26. August 2012, 10:09 Uhr

Opposition berichtet von über 300 Leichen

Syrische Rebellen melden, dass sie in der Stadt Daraja nahe Damaskus 320 Leichen entdeckt haben. Es handele sich um Opfer der Assad-Armee der vergangenen Tage, behaupten sie.

In der südwestlich von Damaskus gelegenen syrischen Stadt Daraja sind Menschenrechtsaktivisten zufolge am Wochenende etwa 320 Leichen gefunden worden. Die meisten Opfer seien vermutlich in den vergangenen Tagen bei einer Offensive der syrischen Armee getötet worden, teilte die in London ansässige Beobachtungsstelle für Menschenrechte am Sonntag mit. Am Samstag seien landesweit rund 180 Menschen getötet worden, davon 34 in Daraja. Der Beobachtungsstelle zufolge hatten die Regierungstruppen vor fünf Tagen einen Großeinsatz gegen Daraja gestartet, um die Aufständischen aus der Stadt mit rund 200.000 Einwohnern zu vertreiben. Seit Samstag seien in dem Ort 320 Leichen gefunden worden. Am Samstag hatte die Beobachtungsstelle bereits berichtet, dass in Daraja "40 bis 50" Leichen entdeckt worden seien. Weitere Tote sollen nach Razzien von Soldaten in den Tagen davor gefunden worden sein.

Berichte über Massenhinrichtungen

Die Beobachtungsstelle stützt sich bei der Bekanntgabe ihrer Opferzahlen auf die Aussagen von Aufständischen und Augenzeugen. Ihre Angaben sind von unabhängiger Seite nicht zu überprüfen.

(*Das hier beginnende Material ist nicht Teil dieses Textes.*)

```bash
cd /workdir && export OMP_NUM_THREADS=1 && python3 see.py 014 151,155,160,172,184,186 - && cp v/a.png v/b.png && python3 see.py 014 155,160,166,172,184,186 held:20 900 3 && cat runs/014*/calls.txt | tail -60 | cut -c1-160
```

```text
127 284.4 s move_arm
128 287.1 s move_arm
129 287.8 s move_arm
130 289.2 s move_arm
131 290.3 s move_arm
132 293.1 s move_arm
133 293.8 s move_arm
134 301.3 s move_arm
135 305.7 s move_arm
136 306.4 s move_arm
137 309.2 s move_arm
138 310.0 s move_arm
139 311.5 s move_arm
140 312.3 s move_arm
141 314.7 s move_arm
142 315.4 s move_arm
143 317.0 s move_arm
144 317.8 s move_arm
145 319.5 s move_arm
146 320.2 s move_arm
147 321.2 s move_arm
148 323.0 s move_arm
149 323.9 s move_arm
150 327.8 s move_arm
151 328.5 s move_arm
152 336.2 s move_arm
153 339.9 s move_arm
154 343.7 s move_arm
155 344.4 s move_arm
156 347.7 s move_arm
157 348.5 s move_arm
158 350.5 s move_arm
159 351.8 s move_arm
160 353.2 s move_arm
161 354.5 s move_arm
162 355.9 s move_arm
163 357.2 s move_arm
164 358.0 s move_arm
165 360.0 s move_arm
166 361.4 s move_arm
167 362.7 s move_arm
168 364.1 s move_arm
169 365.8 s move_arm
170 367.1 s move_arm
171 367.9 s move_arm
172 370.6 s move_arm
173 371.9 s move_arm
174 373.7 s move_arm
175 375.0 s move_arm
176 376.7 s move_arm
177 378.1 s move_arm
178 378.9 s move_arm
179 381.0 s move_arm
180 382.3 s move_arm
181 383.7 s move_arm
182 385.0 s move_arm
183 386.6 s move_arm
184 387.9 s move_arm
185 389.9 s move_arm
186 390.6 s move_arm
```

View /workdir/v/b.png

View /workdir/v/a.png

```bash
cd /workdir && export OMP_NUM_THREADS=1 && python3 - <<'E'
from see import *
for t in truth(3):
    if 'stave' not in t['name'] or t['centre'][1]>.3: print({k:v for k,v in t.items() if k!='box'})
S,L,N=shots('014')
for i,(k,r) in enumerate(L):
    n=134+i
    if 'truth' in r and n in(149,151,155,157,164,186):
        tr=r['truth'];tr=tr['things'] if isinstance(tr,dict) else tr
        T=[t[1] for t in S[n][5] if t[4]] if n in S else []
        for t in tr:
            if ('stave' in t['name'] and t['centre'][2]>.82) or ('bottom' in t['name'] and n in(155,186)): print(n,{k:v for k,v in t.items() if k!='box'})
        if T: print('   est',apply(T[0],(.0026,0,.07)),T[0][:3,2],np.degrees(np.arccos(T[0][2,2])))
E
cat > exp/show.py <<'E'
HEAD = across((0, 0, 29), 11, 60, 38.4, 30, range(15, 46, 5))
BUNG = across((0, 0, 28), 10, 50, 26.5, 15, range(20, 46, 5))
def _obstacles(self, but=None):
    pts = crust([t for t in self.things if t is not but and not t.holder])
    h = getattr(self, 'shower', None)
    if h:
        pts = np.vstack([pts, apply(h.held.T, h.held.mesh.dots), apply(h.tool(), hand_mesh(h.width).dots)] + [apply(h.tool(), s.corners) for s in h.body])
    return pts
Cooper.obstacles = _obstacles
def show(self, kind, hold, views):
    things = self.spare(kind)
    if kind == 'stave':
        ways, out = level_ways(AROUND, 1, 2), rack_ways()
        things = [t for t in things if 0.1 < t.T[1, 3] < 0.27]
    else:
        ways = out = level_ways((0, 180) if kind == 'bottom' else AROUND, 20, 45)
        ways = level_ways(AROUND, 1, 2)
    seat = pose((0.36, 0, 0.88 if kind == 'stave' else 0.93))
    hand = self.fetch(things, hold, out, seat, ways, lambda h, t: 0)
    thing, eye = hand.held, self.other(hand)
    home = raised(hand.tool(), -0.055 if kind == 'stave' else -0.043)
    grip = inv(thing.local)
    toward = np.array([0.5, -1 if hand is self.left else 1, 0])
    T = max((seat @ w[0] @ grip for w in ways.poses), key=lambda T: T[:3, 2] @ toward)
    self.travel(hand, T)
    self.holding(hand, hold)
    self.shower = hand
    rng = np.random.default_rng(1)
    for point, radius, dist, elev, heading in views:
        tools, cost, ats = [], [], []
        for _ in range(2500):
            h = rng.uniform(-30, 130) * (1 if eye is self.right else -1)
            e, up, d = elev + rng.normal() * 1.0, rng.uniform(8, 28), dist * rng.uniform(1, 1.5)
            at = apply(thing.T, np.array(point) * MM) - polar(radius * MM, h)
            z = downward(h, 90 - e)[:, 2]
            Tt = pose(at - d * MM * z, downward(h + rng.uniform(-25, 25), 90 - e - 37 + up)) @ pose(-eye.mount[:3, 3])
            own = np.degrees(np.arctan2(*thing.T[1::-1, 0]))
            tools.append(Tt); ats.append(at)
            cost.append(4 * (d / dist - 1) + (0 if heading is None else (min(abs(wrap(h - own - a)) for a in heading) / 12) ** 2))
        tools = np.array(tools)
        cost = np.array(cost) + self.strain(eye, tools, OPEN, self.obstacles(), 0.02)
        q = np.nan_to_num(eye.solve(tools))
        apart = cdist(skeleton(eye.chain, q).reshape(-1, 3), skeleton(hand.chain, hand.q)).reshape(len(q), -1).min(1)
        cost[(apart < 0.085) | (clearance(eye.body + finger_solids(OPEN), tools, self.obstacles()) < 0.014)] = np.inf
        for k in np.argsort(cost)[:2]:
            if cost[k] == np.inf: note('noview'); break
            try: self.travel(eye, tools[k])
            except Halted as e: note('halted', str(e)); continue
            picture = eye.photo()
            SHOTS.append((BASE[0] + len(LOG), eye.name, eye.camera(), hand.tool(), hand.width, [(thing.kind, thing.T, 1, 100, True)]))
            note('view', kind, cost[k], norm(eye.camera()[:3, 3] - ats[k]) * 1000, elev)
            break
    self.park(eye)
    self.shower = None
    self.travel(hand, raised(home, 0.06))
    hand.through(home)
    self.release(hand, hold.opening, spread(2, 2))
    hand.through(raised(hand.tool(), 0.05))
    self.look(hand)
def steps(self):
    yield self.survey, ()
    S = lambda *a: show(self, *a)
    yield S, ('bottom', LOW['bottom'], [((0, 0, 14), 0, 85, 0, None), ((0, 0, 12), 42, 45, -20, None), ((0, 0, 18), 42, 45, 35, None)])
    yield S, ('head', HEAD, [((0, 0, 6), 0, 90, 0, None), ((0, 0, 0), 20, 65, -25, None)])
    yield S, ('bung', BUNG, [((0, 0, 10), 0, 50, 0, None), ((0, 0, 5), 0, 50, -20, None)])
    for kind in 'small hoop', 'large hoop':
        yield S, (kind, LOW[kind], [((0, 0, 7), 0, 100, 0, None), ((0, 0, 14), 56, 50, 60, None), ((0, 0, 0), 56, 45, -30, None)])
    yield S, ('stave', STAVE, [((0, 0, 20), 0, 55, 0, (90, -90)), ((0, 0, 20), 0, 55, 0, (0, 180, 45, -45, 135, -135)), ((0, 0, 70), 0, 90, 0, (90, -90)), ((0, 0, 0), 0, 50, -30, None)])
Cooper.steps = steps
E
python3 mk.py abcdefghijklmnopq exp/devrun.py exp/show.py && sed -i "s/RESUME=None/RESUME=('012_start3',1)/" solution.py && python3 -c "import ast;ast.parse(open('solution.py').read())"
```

Die Aktivistengruppe teilte am Sonntag mit, dass allein am Samstag landesweit mindestens 183 Menschen getötet worden seien, darunter 124 Zivilisten. Auch in Daraja seien 34 Menschen getötet worden, darunter Frauen und Kinder, erklärte die Beobachtungsstelle. Zuvor war von 370 am Samstag Getöteten die Rede gewesen, vermutlich weil zunächst Leichenfunde in Daraja hinzugerechnet wurden. Der genaue Todeszeitpunkt vieler dieser Opfer sei jedoch unklar, präzisierte die Beobachtungsstelle später. Die syrische Führung um Präsident Baschar al-Assad lässt seit Mitte März 2011 eine Revolte blutig niederschlagen. Seither wurden nach Angaben der Beobachtungsstelle rund 25.000 Menschen getötet. Mit mehr als 4000 Toten ist der August schon jetzt der blutigste Monat seit dem Beginn des Aufstands. In den vergangenen Wochen hatte es vermehrt Berichte über mutmaßliche Massenhinrichtungen in Syrien gegeben.